Themes > Science > Mathematics > Algebra > Foci of a conic section > Topics and Problems > Analytic > Tangent lines

..Intersection points

..Tangent line in a point of a non-degenerated conic section.

..Equation of a tangent line in a point D of a non-degenerated conic section

..Example :

..Tangent line in point D of a degenerated conic section.

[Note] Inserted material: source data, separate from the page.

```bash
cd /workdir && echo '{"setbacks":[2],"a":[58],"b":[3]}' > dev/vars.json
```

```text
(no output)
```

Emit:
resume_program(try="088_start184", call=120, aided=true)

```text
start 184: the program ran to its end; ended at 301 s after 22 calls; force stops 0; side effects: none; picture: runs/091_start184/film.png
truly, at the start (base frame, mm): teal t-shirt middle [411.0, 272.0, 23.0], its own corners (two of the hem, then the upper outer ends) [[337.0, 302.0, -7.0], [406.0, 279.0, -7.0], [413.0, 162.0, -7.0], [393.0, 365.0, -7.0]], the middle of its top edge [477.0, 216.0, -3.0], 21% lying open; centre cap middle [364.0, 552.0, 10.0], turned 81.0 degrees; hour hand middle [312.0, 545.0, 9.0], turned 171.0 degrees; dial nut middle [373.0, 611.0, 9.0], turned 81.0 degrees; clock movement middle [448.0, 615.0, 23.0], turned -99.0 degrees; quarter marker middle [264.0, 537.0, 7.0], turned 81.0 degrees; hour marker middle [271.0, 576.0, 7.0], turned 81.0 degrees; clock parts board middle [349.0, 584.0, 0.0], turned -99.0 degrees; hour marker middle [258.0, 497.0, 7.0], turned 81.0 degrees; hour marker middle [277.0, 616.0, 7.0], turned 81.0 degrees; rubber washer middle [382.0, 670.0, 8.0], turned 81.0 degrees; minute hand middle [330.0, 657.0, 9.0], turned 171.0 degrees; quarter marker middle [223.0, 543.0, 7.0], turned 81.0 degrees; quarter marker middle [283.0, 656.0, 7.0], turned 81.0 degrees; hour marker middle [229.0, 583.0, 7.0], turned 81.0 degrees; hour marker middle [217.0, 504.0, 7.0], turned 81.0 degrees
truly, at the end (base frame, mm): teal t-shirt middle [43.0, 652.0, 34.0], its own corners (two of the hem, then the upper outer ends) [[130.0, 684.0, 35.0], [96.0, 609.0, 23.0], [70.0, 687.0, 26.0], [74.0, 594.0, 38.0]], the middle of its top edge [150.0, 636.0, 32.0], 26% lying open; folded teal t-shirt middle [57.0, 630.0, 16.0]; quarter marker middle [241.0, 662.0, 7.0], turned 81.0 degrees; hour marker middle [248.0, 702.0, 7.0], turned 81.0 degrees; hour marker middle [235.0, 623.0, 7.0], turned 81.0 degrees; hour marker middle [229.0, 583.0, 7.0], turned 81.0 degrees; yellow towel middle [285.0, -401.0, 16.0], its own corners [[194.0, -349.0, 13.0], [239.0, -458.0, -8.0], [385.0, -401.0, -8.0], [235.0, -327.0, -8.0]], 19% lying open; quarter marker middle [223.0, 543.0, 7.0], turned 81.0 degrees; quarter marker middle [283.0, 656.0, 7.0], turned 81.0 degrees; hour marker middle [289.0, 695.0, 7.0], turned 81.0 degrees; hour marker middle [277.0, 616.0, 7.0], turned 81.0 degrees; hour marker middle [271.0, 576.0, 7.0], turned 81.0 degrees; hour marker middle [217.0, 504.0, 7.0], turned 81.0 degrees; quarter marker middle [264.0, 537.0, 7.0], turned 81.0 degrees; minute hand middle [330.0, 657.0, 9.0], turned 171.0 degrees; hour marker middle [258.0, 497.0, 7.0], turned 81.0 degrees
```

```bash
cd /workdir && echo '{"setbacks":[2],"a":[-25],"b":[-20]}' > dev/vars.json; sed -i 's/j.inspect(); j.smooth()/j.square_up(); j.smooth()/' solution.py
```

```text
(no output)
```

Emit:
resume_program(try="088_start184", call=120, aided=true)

..Tangent lines through a point D not on a conic section

..Example
..Quadratic equation of the tangent lines through a point
..Example:

..Special pair of lines through the origin

Intersection points

Theorem:
If a line is not a component of a conic section, then that line intersects the conic section in two points. (projective property)
Proof:
The conic section is F(x,y,z) = 0. The line d is defined by the points A(x₁,y₁,z₁) and B(x₂,y₂,z₂); Choose B not on the conic section.
A variable point of line d is D( x₁ + h x₂, y₁+ h y₂, z₁ + h z₂).

 
        D is on conic section
<=>
        F(x₁ + h x₂, y₁+ h y₂, z₁ + h z₂) = 0
<=>
        F(x₁,y₁,z₁)

           + h (x₁.F_x' (x₂,y₂,z₂) + y₁.F_y' (x₂,y₂,z₂) + z₁.F_z' (x₂,y₂,z₂))

           + h² F(x₂,y₂,z₂) = 0

Since F(x₂,y₂,z₂) is not 0, the previous equation is a quadratic equation in h. The roots are h1 and h2. With these h-values correspond two intersection points with the conic section.
These points can be coinciding or imaginary or ideal.

Remark :

Previous theorem holds even if the line d is imaginary.
If a line and a conic section have more than two common points, the conic section is degenerated and the line is a component.

Tangent line in a point of a non-degenerated conic section.

A tangent line in a point D of a non-degenerated conic section is a line through D, such that the intersection points are coinciding.

Equation of a tangent line in a point D of a non-degenerated conic section

Take point D(x₁,y₁,y₁) of the conic section.
We search for all points P(x,y,z) such that DP is a tangent line.
A variable point of the line DP has coordinates (x₁ + h x, y₁ + h y, z₁ + h z). The intersection points of DP and the conic section are defined by the values of h such that

 
        F(x₁ + h x, y₁+ h y, z₁ + h z) = 0
<=>
                F(x₁,y₁,z₁)

           + h (x₁.F_x' (x,y,z) + y₁.F_y' (x,y,z) + z₁.F_z' (x,y,z))

           + h² F(x,y,z) = 0
<=>
        h (x₁.F_x' (x,y,z) + y₁.F_y' (x,y,z) + z₁.F_z' (x,y,z))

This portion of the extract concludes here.